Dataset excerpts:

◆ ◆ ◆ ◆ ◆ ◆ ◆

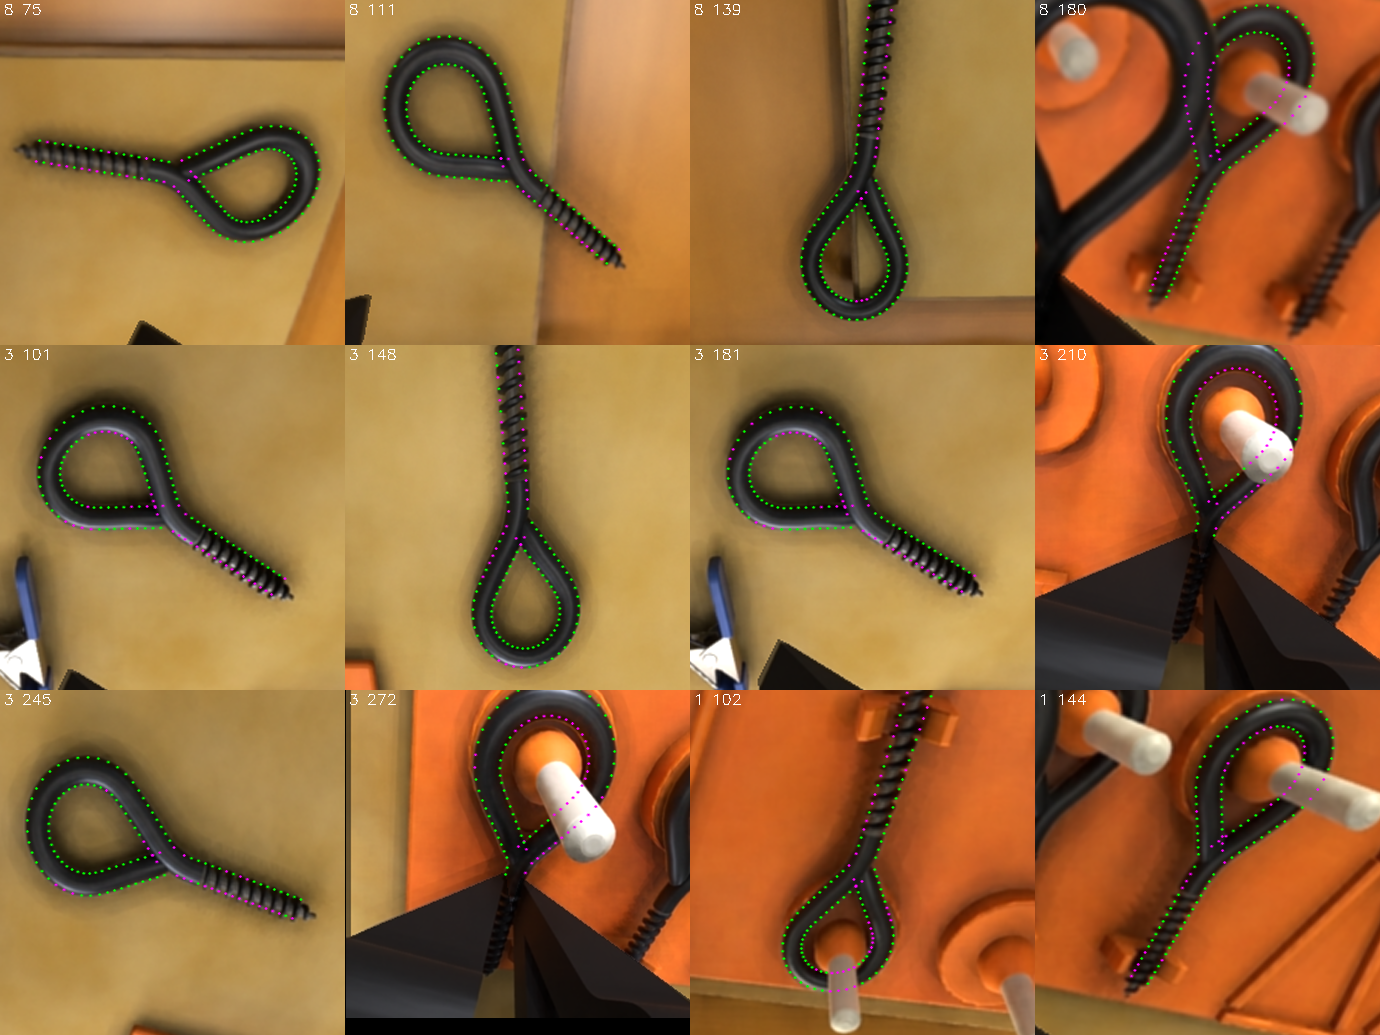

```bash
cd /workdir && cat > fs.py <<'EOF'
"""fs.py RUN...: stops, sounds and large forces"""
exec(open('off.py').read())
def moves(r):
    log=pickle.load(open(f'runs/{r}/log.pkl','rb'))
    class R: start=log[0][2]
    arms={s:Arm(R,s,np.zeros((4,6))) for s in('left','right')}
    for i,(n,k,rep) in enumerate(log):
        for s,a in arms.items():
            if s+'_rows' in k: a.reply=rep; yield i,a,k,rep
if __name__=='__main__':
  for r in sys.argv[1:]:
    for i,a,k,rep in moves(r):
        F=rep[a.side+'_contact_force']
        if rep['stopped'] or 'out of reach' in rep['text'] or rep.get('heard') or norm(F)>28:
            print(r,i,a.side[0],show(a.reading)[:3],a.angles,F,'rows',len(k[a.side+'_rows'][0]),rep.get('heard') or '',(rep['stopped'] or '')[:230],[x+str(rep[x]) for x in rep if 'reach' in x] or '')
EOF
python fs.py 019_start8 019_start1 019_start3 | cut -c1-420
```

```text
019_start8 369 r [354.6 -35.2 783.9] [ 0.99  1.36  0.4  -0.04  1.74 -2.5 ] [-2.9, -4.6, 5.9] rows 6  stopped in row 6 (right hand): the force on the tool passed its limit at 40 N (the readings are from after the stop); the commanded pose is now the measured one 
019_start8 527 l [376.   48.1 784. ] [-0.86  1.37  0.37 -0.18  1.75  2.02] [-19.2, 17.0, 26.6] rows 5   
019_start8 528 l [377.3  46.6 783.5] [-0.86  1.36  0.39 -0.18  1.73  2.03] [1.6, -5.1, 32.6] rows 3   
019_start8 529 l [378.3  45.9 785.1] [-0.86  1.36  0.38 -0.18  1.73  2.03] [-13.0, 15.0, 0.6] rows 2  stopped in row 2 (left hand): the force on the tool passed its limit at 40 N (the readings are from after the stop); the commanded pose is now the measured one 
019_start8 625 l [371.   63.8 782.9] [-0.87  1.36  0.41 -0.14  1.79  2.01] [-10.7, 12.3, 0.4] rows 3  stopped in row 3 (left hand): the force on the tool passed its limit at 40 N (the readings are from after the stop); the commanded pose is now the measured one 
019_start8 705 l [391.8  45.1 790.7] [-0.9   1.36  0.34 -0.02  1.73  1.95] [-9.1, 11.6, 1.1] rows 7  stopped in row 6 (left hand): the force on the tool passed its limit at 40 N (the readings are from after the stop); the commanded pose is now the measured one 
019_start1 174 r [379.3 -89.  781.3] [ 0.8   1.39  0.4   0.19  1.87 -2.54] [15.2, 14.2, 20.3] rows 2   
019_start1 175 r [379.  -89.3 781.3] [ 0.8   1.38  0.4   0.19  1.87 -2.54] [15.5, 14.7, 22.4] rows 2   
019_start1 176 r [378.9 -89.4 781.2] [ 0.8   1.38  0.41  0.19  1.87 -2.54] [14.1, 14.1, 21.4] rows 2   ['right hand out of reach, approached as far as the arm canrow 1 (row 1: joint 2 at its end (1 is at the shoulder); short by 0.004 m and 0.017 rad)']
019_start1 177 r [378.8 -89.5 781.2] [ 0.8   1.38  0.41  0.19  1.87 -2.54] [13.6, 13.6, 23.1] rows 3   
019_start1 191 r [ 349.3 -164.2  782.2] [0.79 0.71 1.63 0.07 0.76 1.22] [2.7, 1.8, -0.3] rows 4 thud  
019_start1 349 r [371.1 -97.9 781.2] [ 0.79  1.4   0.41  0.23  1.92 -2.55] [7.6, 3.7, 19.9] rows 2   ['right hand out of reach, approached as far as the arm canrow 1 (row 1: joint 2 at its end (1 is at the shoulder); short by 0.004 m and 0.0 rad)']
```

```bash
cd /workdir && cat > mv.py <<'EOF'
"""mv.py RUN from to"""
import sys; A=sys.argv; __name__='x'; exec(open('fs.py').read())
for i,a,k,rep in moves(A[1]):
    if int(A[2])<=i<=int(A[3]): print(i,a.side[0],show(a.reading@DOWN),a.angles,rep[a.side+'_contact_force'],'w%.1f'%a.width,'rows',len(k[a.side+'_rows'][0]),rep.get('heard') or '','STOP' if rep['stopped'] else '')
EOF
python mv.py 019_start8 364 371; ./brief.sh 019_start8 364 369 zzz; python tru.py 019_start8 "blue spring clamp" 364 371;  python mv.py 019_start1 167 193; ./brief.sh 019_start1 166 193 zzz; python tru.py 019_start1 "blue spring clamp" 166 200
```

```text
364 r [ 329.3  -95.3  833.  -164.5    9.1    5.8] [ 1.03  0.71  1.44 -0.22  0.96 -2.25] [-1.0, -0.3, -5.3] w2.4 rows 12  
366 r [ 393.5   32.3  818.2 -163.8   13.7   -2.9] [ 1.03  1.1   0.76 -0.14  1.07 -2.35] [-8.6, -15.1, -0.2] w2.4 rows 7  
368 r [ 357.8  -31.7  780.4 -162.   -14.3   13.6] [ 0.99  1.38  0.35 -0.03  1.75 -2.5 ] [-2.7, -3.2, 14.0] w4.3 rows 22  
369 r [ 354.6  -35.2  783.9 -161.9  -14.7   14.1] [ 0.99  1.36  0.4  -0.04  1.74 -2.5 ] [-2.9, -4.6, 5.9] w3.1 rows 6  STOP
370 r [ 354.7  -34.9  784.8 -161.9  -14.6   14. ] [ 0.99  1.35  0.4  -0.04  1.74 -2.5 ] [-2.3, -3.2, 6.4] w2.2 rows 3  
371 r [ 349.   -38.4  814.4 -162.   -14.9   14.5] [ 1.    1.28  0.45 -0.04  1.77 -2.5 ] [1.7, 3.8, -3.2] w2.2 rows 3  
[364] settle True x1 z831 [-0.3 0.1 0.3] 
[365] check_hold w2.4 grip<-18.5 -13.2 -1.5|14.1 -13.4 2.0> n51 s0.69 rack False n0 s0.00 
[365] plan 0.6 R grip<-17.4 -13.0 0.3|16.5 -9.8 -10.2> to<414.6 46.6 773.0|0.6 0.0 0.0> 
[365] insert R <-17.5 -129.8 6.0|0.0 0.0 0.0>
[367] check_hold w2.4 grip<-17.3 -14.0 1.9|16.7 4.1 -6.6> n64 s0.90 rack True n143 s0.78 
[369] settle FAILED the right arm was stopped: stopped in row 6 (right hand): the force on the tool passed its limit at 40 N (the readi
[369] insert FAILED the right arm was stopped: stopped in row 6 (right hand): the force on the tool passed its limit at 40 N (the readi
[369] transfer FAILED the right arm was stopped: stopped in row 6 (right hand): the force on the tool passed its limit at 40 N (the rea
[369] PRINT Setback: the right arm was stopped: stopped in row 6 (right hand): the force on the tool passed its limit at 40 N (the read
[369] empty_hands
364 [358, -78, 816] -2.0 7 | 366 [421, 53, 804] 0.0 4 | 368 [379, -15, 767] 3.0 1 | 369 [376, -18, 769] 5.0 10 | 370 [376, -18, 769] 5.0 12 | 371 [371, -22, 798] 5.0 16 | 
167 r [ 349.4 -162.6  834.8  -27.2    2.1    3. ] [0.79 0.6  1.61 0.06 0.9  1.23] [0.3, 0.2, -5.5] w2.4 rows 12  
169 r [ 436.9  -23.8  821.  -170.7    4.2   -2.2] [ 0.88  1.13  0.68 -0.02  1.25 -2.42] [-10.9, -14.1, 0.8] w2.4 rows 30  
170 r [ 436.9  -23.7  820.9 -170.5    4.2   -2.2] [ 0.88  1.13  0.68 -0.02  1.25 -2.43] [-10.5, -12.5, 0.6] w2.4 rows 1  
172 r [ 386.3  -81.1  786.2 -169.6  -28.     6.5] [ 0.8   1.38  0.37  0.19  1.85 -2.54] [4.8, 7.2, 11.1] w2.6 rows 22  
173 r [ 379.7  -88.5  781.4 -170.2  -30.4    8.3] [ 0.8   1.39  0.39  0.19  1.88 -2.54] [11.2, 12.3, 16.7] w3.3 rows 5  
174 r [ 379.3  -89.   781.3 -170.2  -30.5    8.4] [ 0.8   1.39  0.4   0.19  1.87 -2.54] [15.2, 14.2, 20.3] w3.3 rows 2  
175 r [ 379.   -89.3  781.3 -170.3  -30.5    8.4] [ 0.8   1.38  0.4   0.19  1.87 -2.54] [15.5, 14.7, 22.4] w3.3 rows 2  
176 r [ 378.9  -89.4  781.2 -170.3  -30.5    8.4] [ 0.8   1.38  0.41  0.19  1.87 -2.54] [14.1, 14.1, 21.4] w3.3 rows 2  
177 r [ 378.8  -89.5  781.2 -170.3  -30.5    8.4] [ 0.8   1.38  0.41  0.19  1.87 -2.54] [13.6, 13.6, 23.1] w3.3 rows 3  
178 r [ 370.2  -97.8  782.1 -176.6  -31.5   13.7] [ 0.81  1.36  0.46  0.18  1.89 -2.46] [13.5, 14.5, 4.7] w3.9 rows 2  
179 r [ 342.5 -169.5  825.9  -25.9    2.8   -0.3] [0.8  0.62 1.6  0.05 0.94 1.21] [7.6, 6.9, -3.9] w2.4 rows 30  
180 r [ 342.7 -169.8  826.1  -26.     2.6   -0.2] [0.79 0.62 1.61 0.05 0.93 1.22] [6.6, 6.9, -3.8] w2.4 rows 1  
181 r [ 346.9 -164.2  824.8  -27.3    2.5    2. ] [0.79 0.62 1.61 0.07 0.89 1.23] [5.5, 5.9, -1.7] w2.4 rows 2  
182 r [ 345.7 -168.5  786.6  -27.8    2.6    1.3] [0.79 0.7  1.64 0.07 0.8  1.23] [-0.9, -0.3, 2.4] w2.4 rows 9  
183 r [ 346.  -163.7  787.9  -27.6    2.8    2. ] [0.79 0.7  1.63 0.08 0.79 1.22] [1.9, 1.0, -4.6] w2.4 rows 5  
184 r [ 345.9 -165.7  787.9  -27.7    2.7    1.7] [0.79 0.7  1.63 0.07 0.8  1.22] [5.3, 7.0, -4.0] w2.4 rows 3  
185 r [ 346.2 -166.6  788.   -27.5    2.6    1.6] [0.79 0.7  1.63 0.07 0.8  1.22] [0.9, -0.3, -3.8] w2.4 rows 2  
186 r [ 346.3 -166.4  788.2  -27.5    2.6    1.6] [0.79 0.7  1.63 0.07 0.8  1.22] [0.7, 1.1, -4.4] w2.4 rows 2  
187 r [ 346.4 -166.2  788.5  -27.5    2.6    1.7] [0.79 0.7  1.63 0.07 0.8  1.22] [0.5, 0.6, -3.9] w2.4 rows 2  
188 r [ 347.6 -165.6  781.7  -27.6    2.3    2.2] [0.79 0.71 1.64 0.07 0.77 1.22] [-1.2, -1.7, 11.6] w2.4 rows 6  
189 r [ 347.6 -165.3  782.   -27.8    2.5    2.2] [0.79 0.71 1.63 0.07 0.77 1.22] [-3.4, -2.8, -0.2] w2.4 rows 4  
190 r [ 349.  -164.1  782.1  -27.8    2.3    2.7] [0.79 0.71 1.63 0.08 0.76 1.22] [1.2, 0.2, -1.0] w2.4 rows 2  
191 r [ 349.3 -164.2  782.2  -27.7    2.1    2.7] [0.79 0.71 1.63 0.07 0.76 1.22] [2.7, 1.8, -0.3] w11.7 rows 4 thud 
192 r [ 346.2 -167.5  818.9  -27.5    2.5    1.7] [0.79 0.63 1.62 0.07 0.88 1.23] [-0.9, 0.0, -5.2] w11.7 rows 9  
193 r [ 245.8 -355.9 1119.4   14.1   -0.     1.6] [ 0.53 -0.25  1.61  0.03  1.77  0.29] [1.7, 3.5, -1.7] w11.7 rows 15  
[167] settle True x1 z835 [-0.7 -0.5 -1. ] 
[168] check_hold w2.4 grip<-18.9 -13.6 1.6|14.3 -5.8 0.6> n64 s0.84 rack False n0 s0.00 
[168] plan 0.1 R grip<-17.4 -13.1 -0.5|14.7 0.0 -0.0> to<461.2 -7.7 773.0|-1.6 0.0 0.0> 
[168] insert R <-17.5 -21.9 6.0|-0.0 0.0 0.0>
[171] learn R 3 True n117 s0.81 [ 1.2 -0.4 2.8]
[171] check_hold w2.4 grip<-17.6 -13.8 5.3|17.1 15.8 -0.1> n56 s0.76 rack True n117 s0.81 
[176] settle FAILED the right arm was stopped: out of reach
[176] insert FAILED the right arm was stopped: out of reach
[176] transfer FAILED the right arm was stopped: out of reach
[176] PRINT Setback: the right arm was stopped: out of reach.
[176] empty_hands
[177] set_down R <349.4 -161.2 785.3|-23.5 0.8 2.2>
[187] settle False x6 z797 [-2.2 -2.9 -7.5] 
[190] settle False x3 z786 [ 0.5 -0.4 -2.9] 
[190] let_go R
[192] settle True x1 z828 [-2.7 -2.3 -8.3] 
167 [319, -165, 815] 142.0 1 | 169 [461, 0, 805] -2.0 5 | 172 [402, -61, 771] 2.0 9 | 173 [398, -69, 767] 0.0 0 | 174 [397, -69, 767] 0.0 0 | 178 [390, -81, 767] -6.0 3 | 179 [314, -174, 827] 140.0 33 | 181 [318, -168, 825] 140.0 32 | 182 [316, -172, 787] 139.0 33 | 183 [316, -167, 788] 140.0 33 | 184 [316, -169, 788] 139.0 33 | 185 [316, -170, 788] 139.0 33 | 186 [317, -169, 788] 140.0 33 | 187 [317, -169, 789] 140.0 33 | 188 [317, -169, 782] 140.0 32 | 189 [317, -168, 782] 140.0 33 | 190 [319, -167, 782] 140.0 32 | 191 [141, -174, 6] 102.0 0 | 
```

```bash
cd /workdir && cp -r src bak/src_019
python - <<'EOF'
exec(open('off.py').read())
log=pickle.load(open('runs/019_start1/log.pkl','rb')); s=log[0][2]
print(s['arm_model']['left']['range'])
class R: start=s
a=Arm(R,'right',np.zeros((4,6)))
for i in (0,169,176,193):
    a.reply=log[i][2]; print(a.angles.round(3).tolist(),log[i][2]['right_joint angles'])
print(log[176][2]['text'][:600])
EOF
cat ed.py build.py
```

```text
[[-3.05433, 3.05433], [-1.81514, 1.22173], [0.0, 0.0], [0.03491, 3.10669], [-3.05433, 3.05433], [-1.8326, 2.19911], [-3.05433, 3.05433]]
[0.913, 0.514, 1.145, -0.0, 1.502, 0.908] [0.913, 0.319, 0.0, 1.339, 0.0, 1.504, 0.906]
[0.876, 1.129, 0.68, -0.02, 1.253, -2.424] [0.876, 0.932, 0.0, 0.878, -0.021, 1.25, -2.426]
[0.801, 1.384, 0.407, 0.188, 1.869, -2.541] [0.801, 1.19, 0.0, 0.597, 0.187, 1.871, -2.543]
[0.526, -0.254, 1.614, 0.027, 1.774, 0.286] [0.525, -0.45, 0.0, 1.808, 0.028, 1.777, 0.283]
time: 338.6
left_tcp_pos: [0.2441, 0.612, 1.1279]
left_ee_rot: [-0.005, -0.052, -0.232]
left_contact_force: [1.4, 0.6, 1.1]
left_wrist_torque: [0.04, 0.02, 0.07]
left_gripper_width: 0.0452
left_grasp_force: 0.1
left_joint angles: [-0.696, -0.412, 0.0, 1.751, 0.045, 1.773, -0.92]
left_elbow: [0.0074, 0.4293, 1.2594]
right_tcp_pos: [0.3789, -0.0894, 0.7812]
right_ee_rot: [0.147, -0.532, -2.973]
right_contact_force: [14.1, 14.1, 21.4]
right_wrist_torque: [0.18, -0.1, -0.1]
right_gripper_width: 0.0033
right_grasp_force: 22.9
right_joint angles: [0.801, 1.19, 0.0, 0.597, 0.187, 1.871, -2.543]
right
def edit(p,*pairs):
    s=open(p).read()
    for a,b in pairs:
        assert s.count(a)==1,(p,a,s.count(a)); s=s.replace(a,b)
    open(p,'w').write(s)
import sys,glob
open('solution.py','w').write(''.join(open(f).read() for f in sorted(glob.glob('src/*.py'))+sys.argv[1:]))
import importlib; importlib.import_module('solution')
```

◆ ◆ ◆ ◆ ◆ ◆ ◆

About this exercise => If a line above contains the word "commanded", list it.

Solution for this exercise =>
019_start8 369 r [354.6 -35.2 783.9] [ 0.99  1.36  0.4  -0.04  1.74 -2.5 ] [-2.9, -4.6, 5.9] rows 6  stopped in row 6 (right hand): the force on the tool passed its limit at 40 N (the readings are from after the stop); the commanded pose is now the measured one 
019_start8 529 l [378.3  45.9 785.1] [-0.86  1.36  0.38 -0.18  1.73  2.03] [-13.0, 15.0, 0.6] rows 2  stopped in row 2 (left hand): the force on the tool passed its limit at 40 N (the readings are from after the stop); the commanded pose is now the measured one 
019_start8 625 l [371.   63.8 782.9] [-0.87  1.36  0.41 -0.14  1.79  2.01] [-10.7, 12.3, 0.4] rows 3  stopped in row 3 (left hand): the force on the tool passed its limit at 40 N (the readings are from after the stop); the commanded pose is now the measured one 
019_start8 705 l [391.8  45.1 790.7] [-0.9   1.36  0.34 -0.02  1.73  1.95] [-9.1, 11.6, 1.1] rows 7  stopped in row 6 (left hand): the force on the tool passed its limit at 40 N (the readings are from after the stop); the commanded pose is now the measured one 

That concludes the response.